Осмотрев комнатку, похожую на маленький краеведческий музей, расспросив, чем занимаются ребята, Тищенко долго рассказывал, как работает один из краеведческих кружков Ленинграда, сообщил, что сам он интересуется древними сибирскими поселениями, почему и приехал сюда, а затем вынул из толстого портфеля кипу тетрадей. Среди них Женя увидел и свою, с порванной обложкой, и почему-то вдруг вздрогнул. Он не был неряхой, порвал обложку случайно. Приехал домой с гриппом, писал торопливо, с больной головой, фразы получились такие скучные, такие книжные, что даже самому читать тошно. Кроме того, он все же обморозился… А на лбу стал образовываться нарыв. Женя воспользовался советом шофера – по нескольку раз в день подкуривал лоб; нарыв сошел, рассосался, к великому удивлению Жени, и он, вспомнив, в каком совхозе работает шофер, выслал ему справочник фельдшера с письмом, которое заканчивалось фразой: «Все сложнее, чем думаешь».

Тищенко говорил о сочинении того, другого, третьего… обо всех, только не о Женином. Его тетрадку он взял последней. Взял необычно – слегка потрясывая, и Женя понял: о нем хотят сказать больше, чем о других, а что – плохое или хорошее – еще не ясно.

– Сочинение Евгения Сараева.

Он положил тетрадку неторопливо, уверенно и придавил ее ладонью с растопыренными пальцами, и Женя почему-то понял: будет хвалить. Но это было не совсем так. Начало Тищенко не понравилось: «Много общих, порою малограмотных фраз. Нет ярких фактов о развитии здравоохранения области. Конец скомкан.
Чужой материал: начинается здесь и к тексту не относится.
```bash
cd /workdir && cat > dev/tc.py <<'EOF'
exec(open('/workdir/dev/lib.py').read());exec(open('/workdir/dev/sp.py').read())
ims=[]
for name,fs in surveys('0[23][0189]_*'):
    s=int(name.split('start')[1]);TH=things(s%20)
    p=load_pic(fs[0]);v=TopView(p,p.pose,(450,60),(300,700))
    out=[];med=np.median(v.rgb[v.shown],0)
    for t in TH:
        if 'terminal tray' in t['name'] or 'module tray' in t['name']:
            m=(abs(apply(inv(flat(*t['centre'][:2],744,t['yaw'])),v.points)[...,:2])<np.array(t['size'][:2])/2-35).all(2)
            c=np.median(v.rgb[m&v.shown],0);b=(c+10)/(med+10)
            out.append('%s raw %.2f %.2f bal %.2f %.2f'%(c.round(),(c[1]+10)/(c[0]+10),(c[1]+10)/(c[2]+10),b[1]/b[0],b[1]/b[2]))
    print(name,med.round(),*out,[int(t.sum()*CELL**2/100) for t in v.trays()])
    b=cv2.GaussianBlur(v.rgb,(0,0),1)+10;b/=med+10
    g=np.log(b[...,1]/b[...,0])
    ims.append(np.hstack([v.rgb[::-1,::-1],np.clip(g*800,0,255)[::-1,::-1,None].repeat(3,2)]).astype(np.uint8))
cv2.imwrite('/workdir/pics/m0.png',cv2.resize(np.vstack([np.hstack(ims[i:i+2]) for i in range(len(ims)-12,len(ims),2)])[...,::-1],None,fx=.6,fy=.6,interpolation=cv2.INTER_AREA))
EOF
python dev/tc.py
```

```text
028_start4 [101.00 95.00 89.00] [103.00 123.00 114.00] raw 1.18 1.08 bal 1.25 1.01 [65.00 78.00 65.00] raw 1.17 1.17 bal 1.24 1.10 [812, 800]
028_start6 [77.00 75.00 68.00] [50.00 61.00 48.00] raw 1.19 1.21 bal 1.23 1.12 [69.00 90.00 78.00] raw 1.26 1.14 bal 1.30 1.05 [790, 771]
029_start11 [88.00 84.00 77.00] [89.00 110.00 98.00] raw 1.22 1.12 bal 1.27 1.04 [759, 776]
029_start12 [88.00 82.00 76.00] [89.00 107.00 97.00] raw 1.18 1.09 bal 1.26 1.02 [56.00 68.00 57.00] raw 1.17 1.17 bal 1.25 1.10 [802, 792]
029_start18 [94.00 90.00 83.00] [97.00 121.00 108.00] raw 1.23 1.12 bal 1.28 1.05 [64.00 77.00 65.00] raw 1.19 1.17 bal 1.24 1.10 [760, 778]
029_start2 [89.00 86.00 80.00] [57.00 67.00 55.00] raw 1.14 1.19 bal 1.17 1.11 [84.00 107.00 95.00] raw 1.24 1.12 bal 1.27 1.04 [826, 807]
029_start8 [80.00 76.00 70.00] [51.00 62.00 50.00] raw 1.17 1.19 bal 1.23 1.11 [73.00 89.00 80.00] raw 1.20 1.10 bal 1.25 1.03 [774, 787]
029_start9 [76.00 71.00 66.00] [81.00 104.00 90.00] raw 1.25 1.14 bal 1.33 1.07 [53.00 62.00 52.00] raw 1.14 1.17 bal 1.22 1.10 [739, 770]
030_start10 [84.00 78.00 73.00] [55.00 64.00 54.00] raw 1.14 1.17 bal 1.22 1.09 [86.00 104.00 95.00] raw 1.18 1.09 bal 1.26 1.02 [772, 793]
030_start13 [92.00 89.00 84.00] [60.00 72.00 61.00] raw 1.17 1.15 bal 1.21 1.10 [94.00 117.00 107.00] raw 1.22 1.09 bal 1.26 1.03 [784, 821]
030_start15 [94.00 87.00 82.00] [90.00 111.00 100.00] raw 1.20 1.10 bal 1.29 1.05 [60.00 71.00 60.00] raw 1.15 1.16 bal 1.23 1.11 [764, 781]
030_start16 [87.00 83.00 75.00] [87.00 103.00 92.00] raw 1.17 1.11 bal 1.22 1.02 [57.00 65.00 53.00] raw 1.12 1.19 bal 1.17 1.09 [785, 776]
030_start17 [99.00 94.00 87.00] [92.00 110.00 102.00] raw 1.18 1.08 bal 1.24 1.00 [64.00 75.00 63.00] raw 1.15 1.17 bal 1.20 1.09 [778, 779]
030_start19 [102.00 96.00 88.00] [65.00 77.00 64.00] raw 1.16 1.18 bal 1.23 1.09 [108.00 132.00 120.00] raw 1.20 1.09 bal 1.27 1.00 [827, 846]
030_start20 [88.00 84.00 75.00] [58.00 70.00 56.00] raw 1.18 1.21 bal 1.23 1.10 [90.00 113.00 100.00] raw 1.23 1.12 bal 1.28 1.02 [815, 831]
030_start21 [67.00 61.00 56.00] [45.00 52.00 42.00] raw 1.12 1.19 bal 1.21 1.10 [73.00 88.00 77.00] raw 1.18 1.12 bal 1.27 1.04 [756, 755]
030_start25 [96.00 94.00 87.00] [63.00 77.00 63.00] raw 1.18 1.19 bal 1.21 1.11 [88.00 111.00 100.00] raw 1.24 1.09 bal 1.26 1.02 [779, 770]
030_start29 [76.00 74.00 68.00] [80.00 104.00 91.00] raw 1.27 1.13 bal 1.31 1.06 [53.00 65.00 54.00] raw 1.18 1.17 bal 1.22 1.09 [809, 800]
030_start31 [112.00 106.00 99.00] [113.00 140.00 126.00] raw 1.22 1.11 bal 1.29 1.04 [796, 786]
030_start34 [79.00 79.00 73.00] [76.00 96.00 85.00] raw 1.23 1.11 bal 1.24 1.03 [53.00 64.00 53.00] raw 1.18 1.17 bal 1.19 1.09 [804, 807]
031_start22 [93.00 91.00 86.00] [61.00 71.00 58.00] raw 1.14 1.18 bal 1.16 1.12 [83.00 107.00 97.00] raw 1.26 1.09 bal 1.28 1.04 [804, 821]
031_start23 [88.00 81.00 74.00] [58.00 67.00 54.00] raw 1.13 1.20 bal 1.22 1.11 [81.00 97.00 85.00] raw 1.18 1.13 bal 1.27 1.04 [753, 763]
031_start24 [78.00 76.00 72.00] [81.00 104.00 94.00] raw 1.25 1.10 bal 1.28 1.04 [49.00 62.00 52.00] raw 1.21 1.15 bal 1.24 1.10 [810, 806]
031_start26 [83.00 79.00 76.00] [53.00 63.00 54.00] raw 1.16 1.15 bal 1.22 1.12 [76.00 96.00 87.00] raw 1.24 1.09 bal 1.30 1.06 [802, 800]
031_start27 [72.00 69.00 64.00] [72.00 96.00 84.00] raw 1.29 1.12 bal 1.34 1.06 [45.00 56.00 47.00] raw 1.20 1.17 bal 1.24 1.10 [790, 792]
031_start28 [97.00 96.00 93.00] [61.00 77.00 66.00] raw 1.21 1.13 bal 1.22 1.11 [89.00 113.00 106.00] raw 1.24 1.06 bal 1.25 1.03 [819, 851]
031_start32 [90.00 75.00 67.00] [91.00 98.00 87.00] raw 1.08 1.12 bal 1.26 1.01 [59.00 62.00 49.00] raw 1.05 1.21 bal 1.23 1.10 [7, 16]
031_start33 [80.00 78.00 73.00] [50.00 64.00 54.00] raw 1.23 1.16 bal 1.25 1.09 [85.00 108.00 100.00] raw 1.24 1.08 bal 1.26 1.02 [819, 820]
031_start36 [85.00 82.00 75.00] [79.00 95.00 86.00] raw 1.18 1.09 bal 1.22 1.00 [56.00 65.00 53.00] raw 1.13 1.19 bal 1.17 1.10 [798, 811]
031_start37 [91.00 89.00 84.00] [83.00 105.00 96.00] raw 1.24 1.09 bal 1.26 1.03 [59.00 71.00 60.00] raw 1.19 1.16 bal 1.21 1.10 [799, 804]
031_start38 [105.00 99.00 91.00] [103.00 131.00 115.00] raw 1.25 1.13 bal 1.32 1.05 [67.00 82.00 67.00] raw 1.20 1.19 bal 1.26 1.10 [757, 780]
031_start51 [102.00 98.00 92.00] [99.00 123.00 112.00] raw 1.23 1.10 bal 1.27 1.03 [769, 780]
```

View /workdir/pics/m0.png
И все-таки это самое лучшее сочинение. Я читал его с большим удовольствием».

И дальше он начал хвалить Женю. Вынув из портфеля Федотовнино лекарство, сказал, что оно состоит из нескольких трав, вероятнее всего купленных в аптеке, и измельченной соломы. Андрей Иванович достал из шкафа обруч от шаманьего бубна и положил на стол.

Тищенко задал два-три вопроса. Отвечая на них, Женя заметил, что сегодня он совсем не старается рисоваться перед Маргаритой, а она слушала, надо сказать, внимательно, подавшись вперед и полуоткрыв рот.

– Интересно! – сказала Маргарита тем особым, игривым, протяжным голоском, каким говорила всякий раз, когда желала привлечь внимание кого-либо из ребят. Уж кто-кто, а она умела привлечь. И такой ее голосок впервые был, так сказать, адресован прямо к нему, к Жене. Он, этот голос, всегда всех разил без промаха.

Рядом с Маргаритой сидела ее подруга – курносая, большеротая девушка, самая некрасивая в классе и самая безропотная. «Конечно, некрасивое подчеркивает все красивое, – подумал Женя. – Только не нарочно ли это?..»

У него было в эти минуты странное, непонятное ему самому настроение – смесь грусти, усталости и отрешенности от всего – видимо, он был еще не совсем здоров. Хвалебные слова Тищенко и удары карандашом по обручу бубна – это делал Андрей Иванович – доносились до Жени как бы издалека, и он подумал, что надо, пожалуй, сегодня же, как придет домой, написать письмо Гуте и успеть сбегать на почтамт, тогда письмо завтра утром, а может быть, даже сегодня в ночь отправят по Северному тракту в далекую Тарасовку, – бураны вроде бы кончились.